Nous préférons accroître cette exposition par le biais d’un fonds d’actions américaines géré activement afin d’obtenir une exposition à des entreprises de qualité aux fondamentaux solides. Cela permet également de gérer les risques de concentration et d’exécution des dépenses d’investissement.

Cette opération a été couverte en euros afin de ne pas accroître davantage notre exposition au dollar. Si le billet vert a bénéficié de son statut de valeur refuge dans un contexte d’incertitude géopolitique, cet effet pourrait s’estomper si les tensions au Moyen-Orient venaient à s’apaiser.

De plus, compte tenu de l’imprévisibilité de la situation au Moyen-Orient, ainsi que du fait que tout revers perçu dans le thème de l’IA pourrait accroître la volatilité des marchés, nous avons ajouté une protection contre la baisse sur notre exposition aux actions américaines en utilisant un spread de vente (put-spread) arrivant à échéance mi-septembre 2026.

Conclusion

L'économie mondiale continue d'avancer, mais s'appuie de plus en plus sur des réserves qui s'amenuisent et qui pourraient s'éroder rapidement si le conflit venait à se prolonger. La hausse des prix de l'énergie, la persistance de l'inflation et la flexibilité limitée de la politique monétaire érodent la résilience tant des entreprises que des ménages, rendant la croissance plus vulnérable aux chocs. Dans ce contexte, la marge d'erreur des banques centrales devient de plus en plus étroite.

En particulier, les bénéfices américains ont été le moteur du sentiment des marchés.
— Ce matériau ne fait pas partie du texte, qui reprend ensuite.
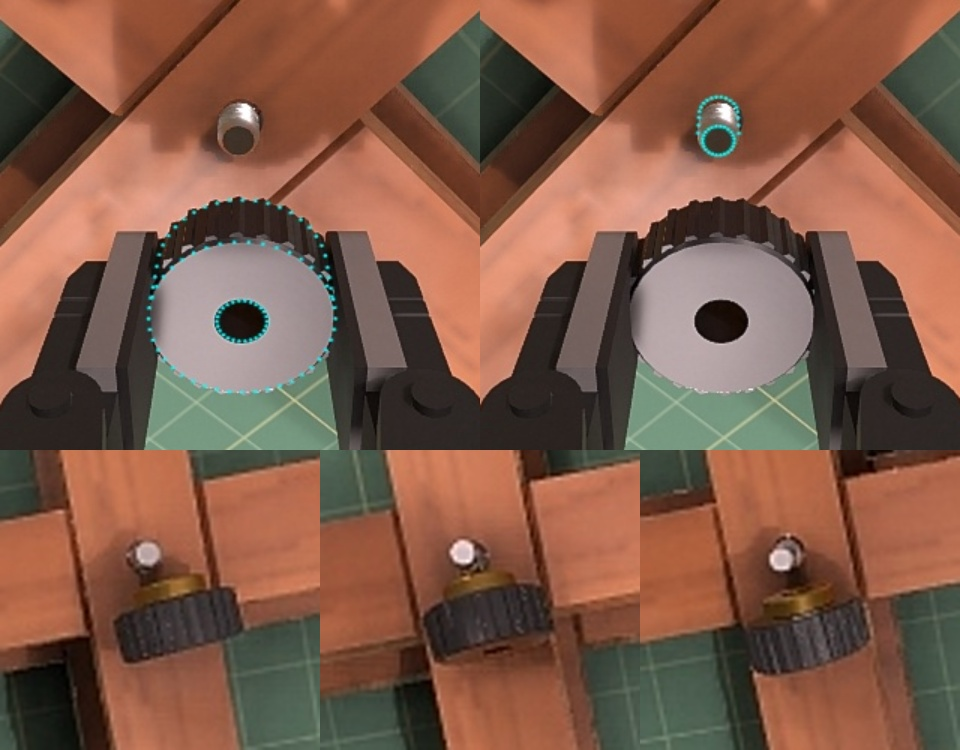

Si des signes de fatigue devaient apparaître, qu’il s’agisse d’un affaiblissement de la demande des consommateurs, de pressions sur les marges ou d’une déception quant aux rendements des dépenses d’investissement liées à l’IA, le sentiment pourrait se détériorer, mettant en péril la résilience actuelle.

Nous estimons donc qu’il est essentiel de rester investis tout en faisant preuve de sélectivité, en combinant une exposition à la croissance de qualité avec un portefeuille bien diversifié. Nos récents ajustements, notamment la réallocation vers les actions américaines, le maintien d’une discipline de change et la mise en place d’une protection contre le risque de baisse, reflètent cette approche équilibrée.